Tadić e Thaçi, una stretta di mano elettrica. Un nuovo corso nelle relazioni tra Serbia e Kosovo?
[ad]Tuttavia non sono mancate le polemiche, tanto a Belgrado quanto a Pristina. Ivica Dačić, primo ministro designato di un governo nazional-conservatore, ha definito “un enigma” la presenza di Tadić a Dubrovnik, sottolineando come “sembra che Tadić abbia una politica da Presidente ed un’altra da leader dell’opposizione”; durante il suo mandato presidenziale, Tadić aveva sottoscritto il boicottaggio delle iniziative regionali che coinvolgessero le autorità kosovare. In Kosovo, i politici del partito nazionalista Vetëvendosje (autodeterminazione) hanno attaccato Thaçi per aver danneggiato il futuro del Kosovo, dichiarando che il gesto “indica che il governo è pronto ad incontrare gli stessi politici serbi che sono a causa dell’attuale divisione del Kosovo”, e che “Thaçi è pronto ad incontrare Nikolić e Dačić”. Secondo Arben Gashi, del partito conservatore LDK all’opposizione, l’incontro è stato una violazione della Costituzione della Repubblica del Kosovo, secondo cui un pubblico ufficiale kosovaro può incontrare solo controparti che riconoscono il Kosovo come stato indipendente.
Sostegno a Tadić è venuto da Vuk Drašković, del Movimento Serbo del Rinnovamento, e da Čedomir Jovanović, leader del Partito Liberaldemocratico (LDP), secondo cui ogni atto di sollievo delle tensioni tra Serbia e Kosovo è benvenuto, anche se in questo caso è stato troppo tardi: “questo atto avrebbe avuto un significato molto maggiore per il futuro delle relazioni serbo-albanesi se fosse avvenuto anni fa”.
Prospettive: il dialogo serbo-kosovaro e le pressioni di USA e Unione Europea
L’analista politico croato Davor Gjenero ha accostato il gesto di Tadić all’ostpolitik di Willy Brandt, con il superamento della “dottrina Hallstein” e l’apertura ai contatti diplomatici con la DDR.

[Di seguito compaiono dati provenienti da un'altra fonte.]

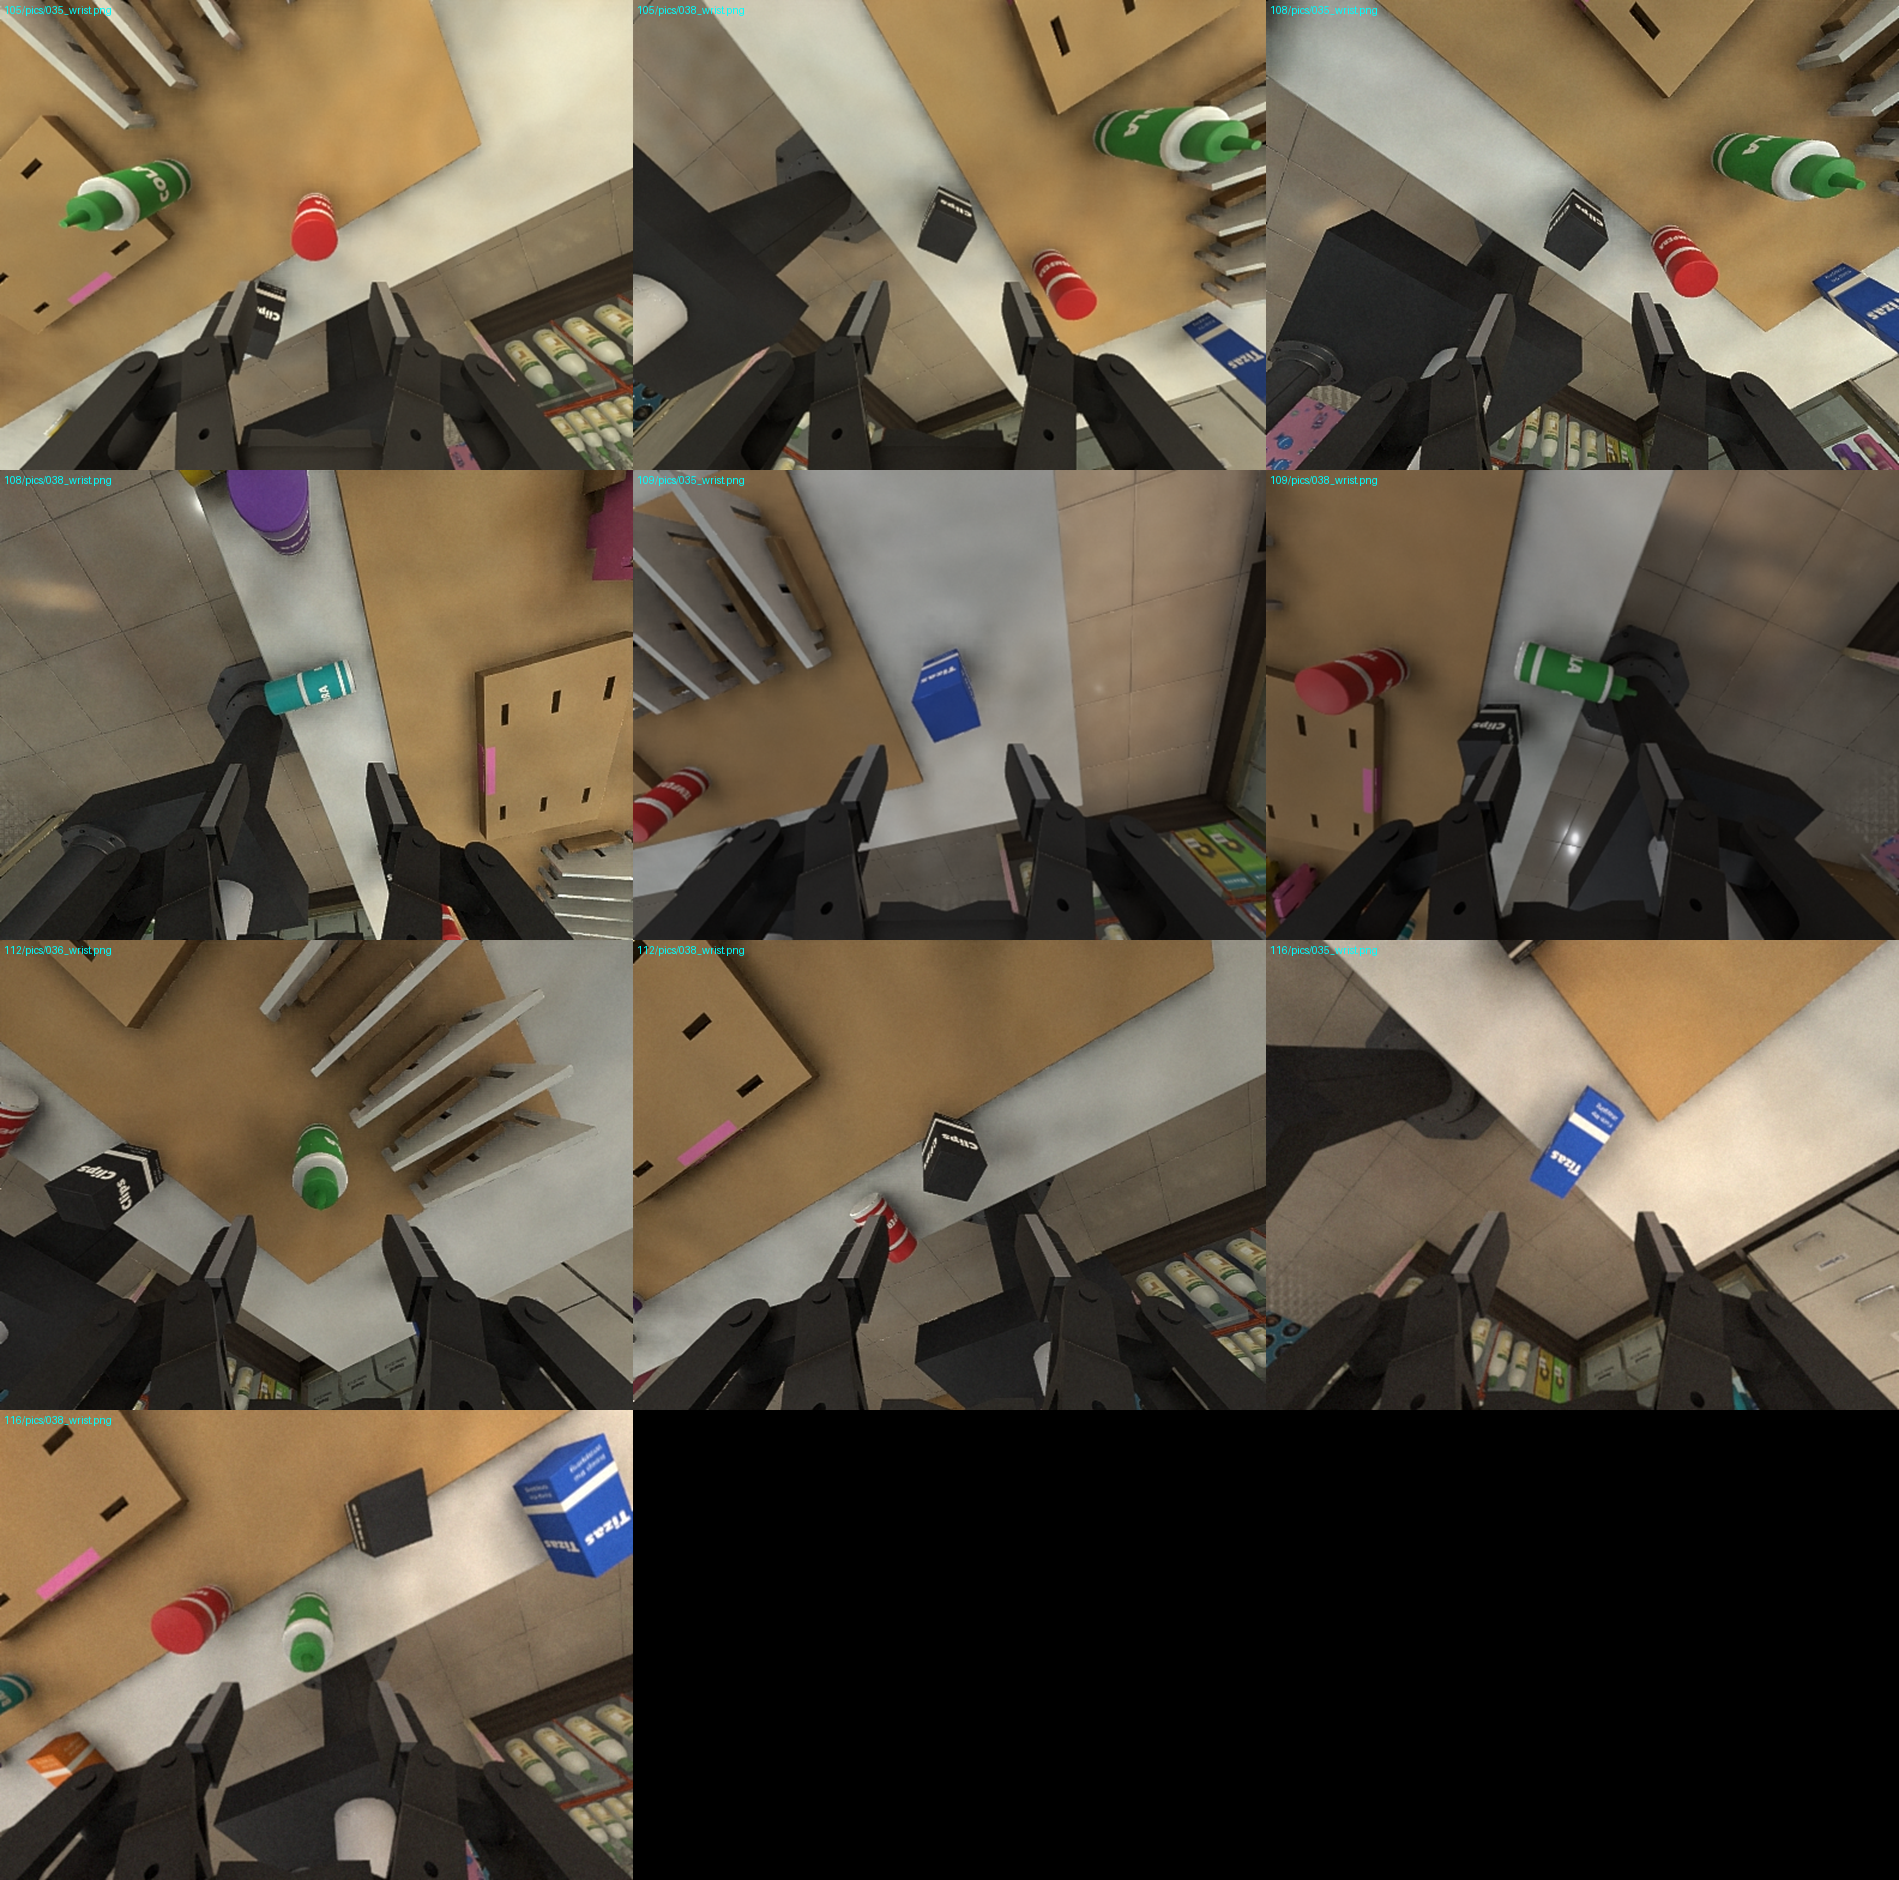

Dietro la presenza di Tadić a Dubrovnik, secondo i media croati, ci sarebbe l’azione diplomatica di Washington: Philip Gordon, il vice di Hillary Clinton con delega agli affari europei, era presente al Croatia Summit, prima di recarsi a Belgrado, ed ha esortato la Serbia ad “accettare la realtà” di un Kosovo “sovrano, democratico, indipendente e multietnico, negli attuali confini”, sottolineando così la necessità che Belgrado raggiunga un accordo con Pristina per l’integrazione del Nord del Kosovo (Mitrovica e i quattro comuni a maggioranza serba) nelle strutture amministrative di Pristina.
Il dialogo tra Serbia e Kosovo dietro mediazione europea, avviato nel 2011, è stato sospeso per le elezioni serbe e dovrebbe riprendere dopo la formazione del nuovo governo. Bruxelles ha dato il suo incentivo alla Serbia in dicembre, con lo statuto di paese candidato, e si aspetta ora dei passi concreti prima di definire una data per l’avvio dei negoziati di adesione.
Washington vorrebbe inoltre un segnale chiaro di distensione tra le parti, dopo la decisione dell’International Steering Group di mettere presto termine alla supervisione internazionale sul Kosovo, e in vista dell’instaurarsi di un governo nazional-conservatore a Belgrado.
L’occasione potrebbe essere un incontro (con modalità ancora tutte da vedere) tra il nuovo presidente serbo Nikolić e la presidente kosovara Atifete Jahjaga. Secondo Hajrudin Somun, ex ambasciatore di Bosnia-Erzegovina in Turchia, va interpretata in tal senso la dichiarazione di Nikolić di martedì 10 luglio: “Non penso che sarò mai presidente a Pristina, né che il presidente dell’autorità ad interim di Pristina sarà mai presidente a Kosovska Mitrovica”. Si tratta della prima volta in cui un presidente serbo ammette di non essere capo di stato a Pristina (Kosovo je Srbija, o no?). Se veramente un incontro Nikolić-Jahjaga si concretizzerà, la stretta di mano tra Tadić e Thaçi avrà dato i suoi frutti.